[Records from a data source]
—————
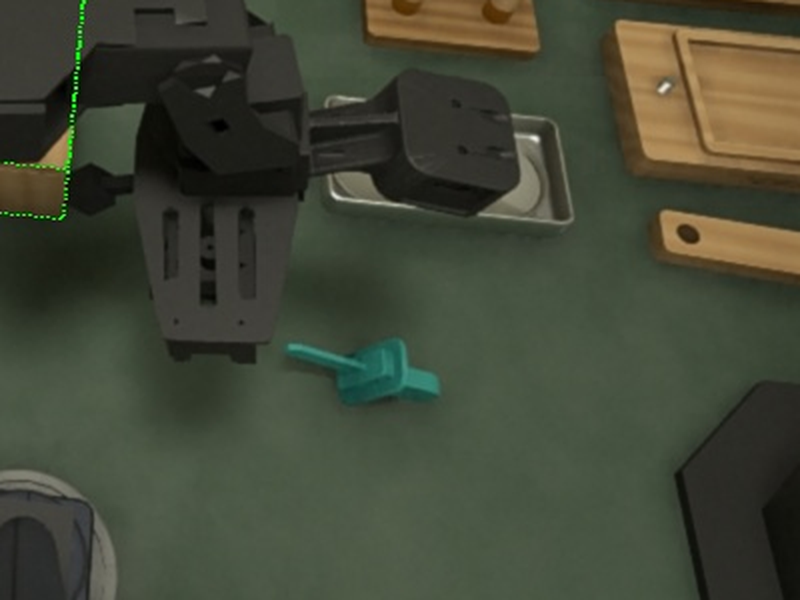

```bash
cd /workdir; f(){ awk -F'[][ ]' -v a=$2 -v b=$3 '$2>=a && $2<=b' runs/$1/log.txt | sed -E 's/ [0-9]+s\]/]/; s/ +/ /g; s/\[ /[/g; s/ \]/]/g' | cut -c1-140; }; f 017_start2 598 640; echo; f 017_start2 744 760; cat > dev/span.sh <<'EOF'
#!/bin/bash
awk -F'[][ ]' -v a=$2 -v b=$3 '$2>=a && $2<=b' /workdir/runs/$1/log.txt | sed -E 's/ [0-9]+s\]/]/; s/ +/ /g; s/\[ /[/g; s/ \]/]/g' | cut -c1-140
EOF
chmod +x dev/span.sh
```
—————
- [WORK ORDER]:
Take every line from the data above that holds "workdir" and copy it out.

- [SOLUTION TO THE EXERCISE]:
cd /workdir; f(){ awk -F'[][ ]' -v a=$2 -v b=$3 '$2>=a && $2<=b' runs/$1/log.txt | sed -E 's/ [0-9]+s\]/]/; s/ +/ /g; s/\[ /[/g; s/ \]/]/g' | cut -c1-140; }; f 017_start2 598 640; echo; f 017_start2 744 760; cat > dev/span.sh <<'EOF'
awk -F'[][ ]' -v a=$2 -v b=$3 '$2>=a && $2<=b' /workdir/runs/$1/log.txt | sed -E 's/ [0-9]+s\]/]/; s/ +/ /g; s/\[ /[/g; s/ \]/]/g' | cut -c1-140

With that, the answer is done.